The key to proper interview preparation, Gorfinkle stresses, is to research the company. Based on what you learn, prepare five or six questions about the company to ask the interviewer so that you can learn more about the company and a little about its culture. She says that if more than one person will interview you, then ask each person the same questions. Unified answers can help you determine whether the interviewers are team players and whether the job is well defined and one you want.

Try to focus the interviewers on a concrete scenario from the job. For instance, ask them what they expect you to be doing in six months, and in one and two years. Gorfinkle says that the answers to those questions can give you a glimpse of a company's long-term needs.

Don't rely on your resume alone to get your skills and accomplishments across. Match what you have to offer with a prospective employer's needs by highlighting your strengths during the interview.

What about weaknesses? If an interviewer asks what your weaknesses are, be honest, but add that you're working to improve. That way, Gorfinkle says, you'll be presenting a weakness to answer the question but admitting a weakness with a strength attached to it.

Seek some feedback at the end of an interview by asking whether the interviewer has any reservations about your ability.

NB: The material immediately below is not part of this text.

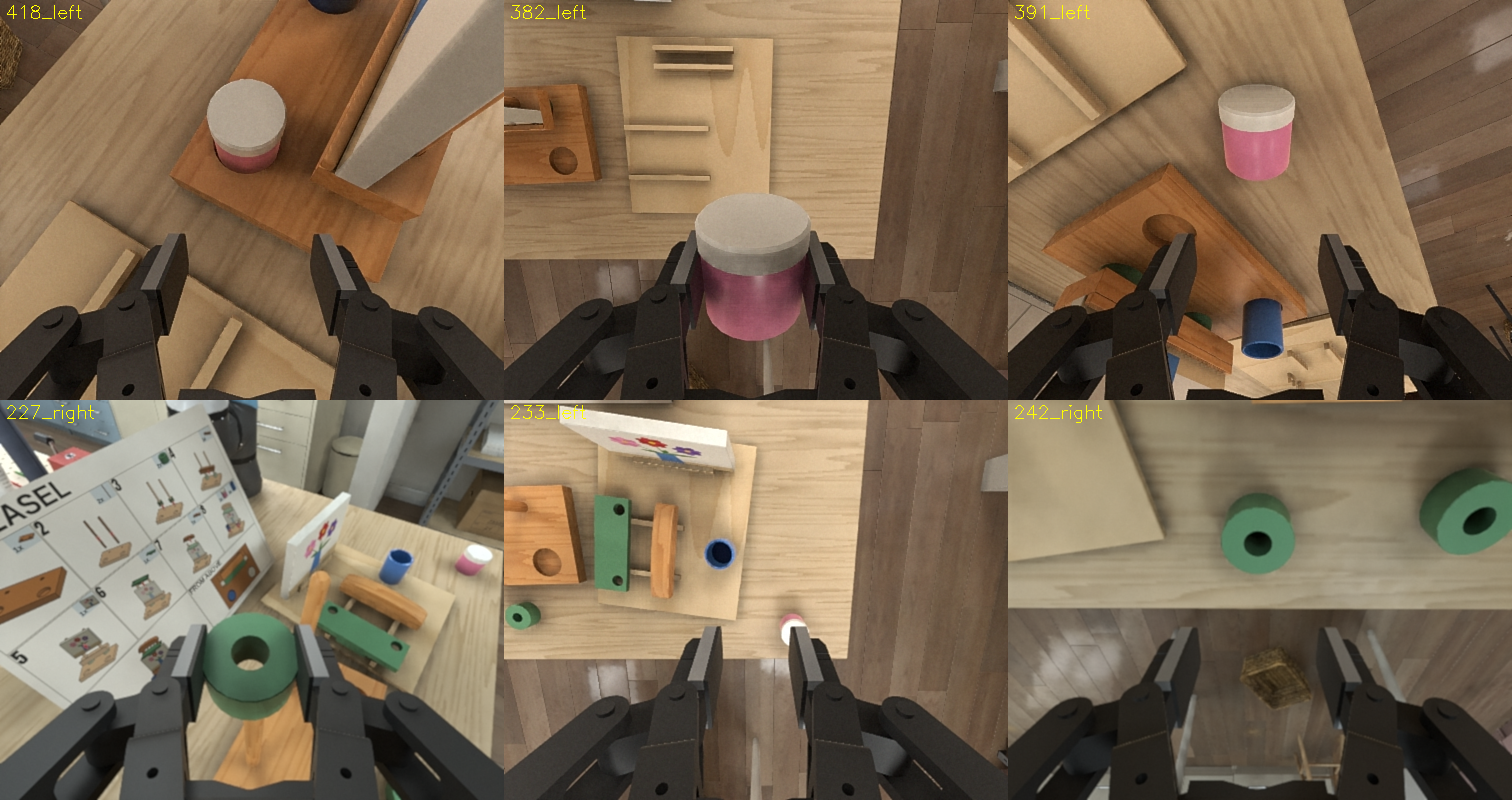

And finally—follow up. Gorfinkle says to send a thank-you note—handwritten, not e-mail—to each person with whom you interviewed. Get it right, too: Spell names correctly and use exact titles.

As a rule—for both resumes and interviews—Gorfinkle advises job seekers to be honest above all. "Be truthful," she says. "If you [lie about] anything, it will come back to bite you."